About two dozen supporters chanted “Pick the pen, kill the dictator! Pick the pen, kill the dictator!”

“I feel sorry that Thai Raksa Chart Party is dissolved and the party executives are banned because they are a young generation who could change the nation,” supporter Napassorn Boonlee told reporters at the court house in Bangkok. “Never mind, we will vote for pro-democracy parties Chat Thai, Pheu Chart, we don’t accept a dictator.”

Past anti-Thaksin rulings

The same court toppled Thaksin, in 2006, and his younger sister, Yingluck Shinawatra, in 2014, from the prime minister’s office and disbanded two other political parties linked to the Shinawatra dynasty, Agence France-Presse reported.
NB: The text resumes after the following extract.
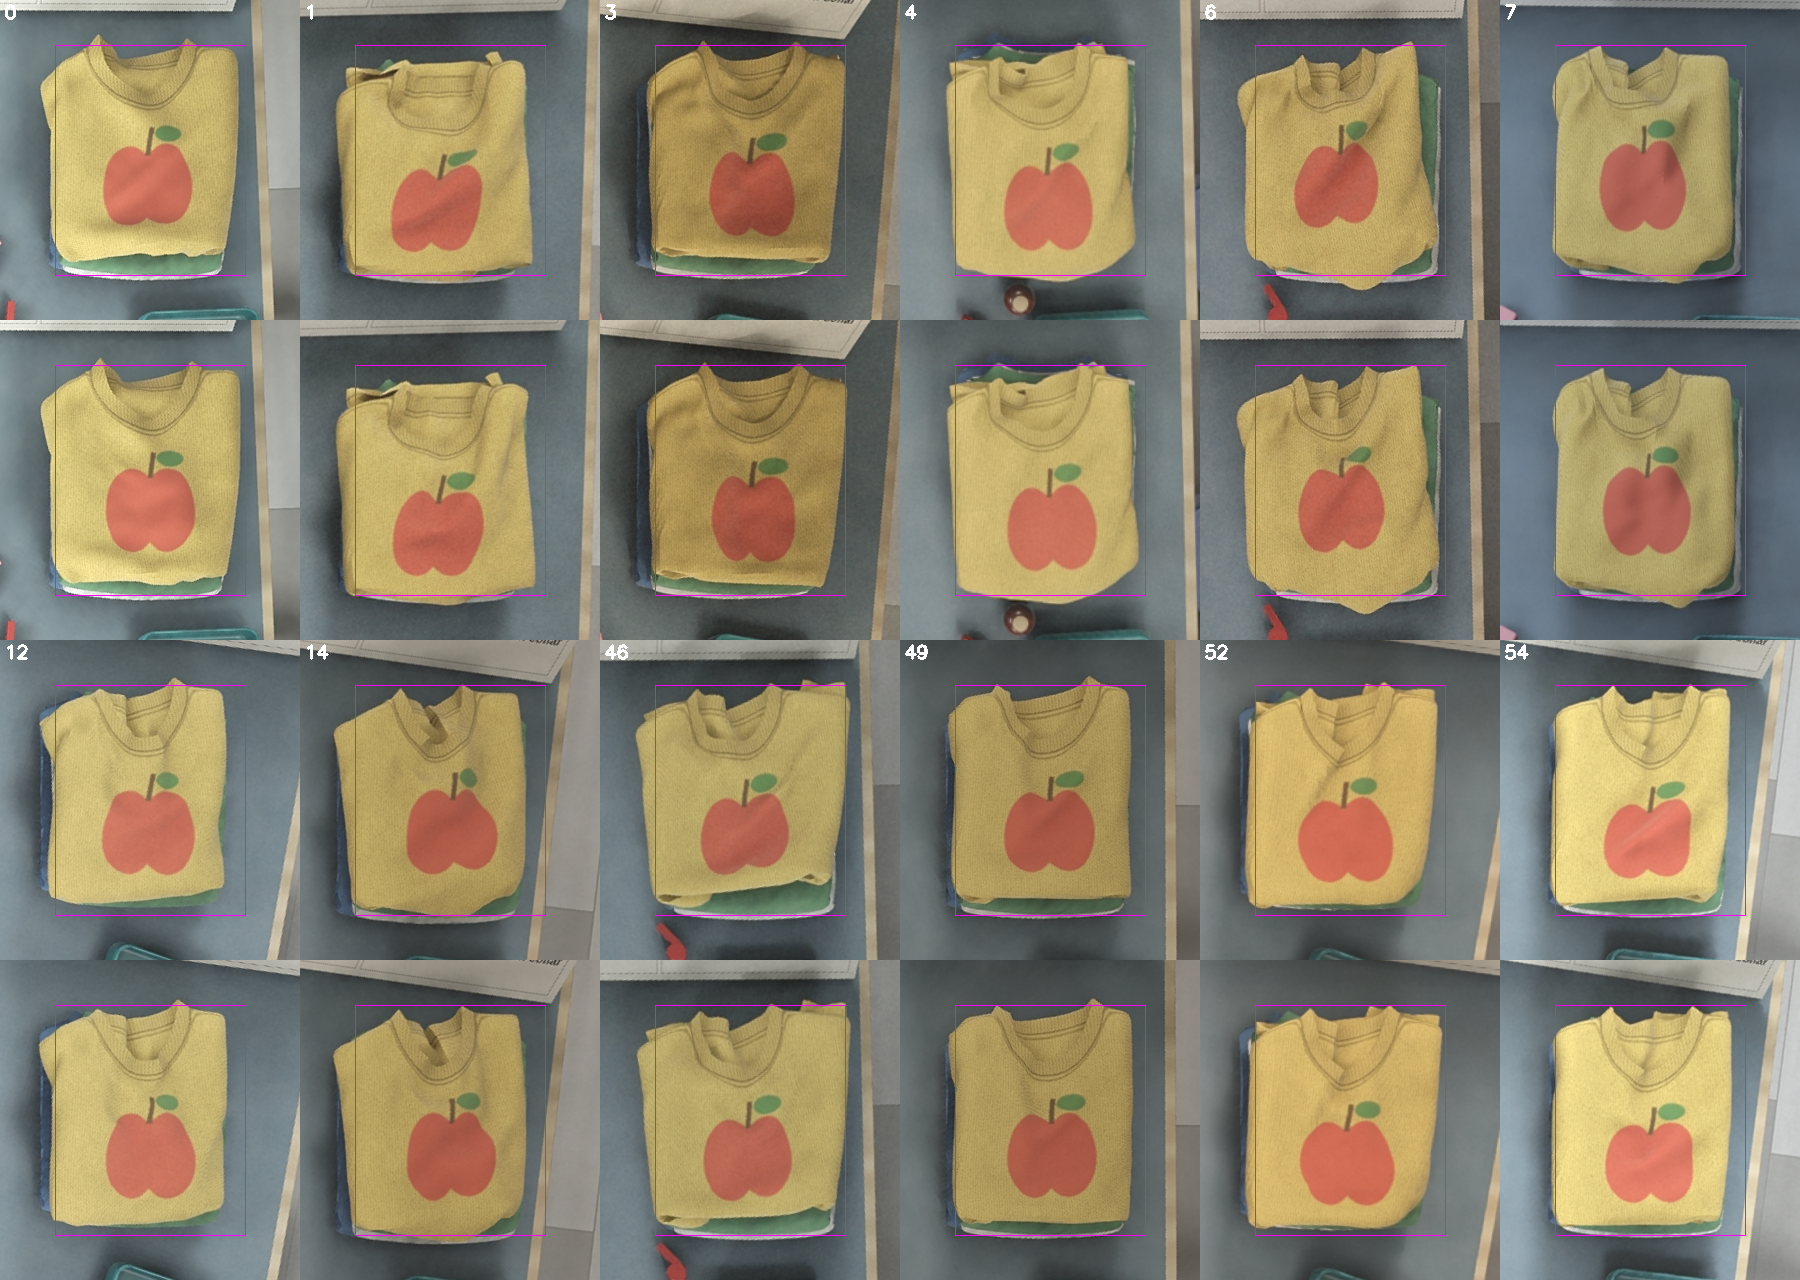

Through Thursday’s action the Thai Constitutional Court had now “dissolved three pro-Thaksin parties and ousted three pro-Thaksin governments – with two more ousted by coups,” Jonathan Head, the Southeast Asia correspondent for BBC News who is based in Bangkok, said via Twitter.

“It’s worth remembering that the Constitutional Court is viewed as partisan by many Thais,” he said. “[N]o other political faction has been dealt with like this.”

Rights groups react

Human rights groups spoke out against the court’s ruling as well.

“This decision highlights the Thai authorities’ abuse of judicial powers to restrict the peaceful association and expression of the political opposition. This far-reaching measure raises strong concerns about the human rights to freedom of association and expression in the period leading to the elections,” Amnesty International’s (AI) Thailand campaigner, Katherine Gerson, said in a statement.

AI said Thailand has seen serious human rights violations during the last decade of political instability, including these last four years of military rule.

Human Rights Watch (HRW) said the court rushed its verdict.

“Thailand’s military junta and the Palang Pracharath Party it controls have used numerous dirty tricks to tilt the political playing field their way. Playing in their favor has been an election commission of Thailand composed of commissioners hand-picked by the junta who rushed to send this case to the Constitutional Court, which quickly obliged by issuing a highly questionable verdict that destroyed a major opposition political party,” HRW Asia Director Brad Adams said in a statement sent to BenarNews.

“The big losers today in the dissolution of Thai Raksa Chart Party are the Thai people and their hopes for a return to a rights-respecting democracy.”

Meanwhile, a political analyst said the decision proved positive for pro-democracy parties by increasing voter turnout.

“The dissolution of Thai Raksa Chart Party may catalyze supporters of Pheu Thai to vote because they were bullied,” Titipol Phakdeewanich, dean of the political science faculty at Ubon Ratchathani University, told BenarNews.

“But I don’t think the politic after this would see violence because everyone wants elections. Holding street protests will simply give a pretext to the military to delay the polls.”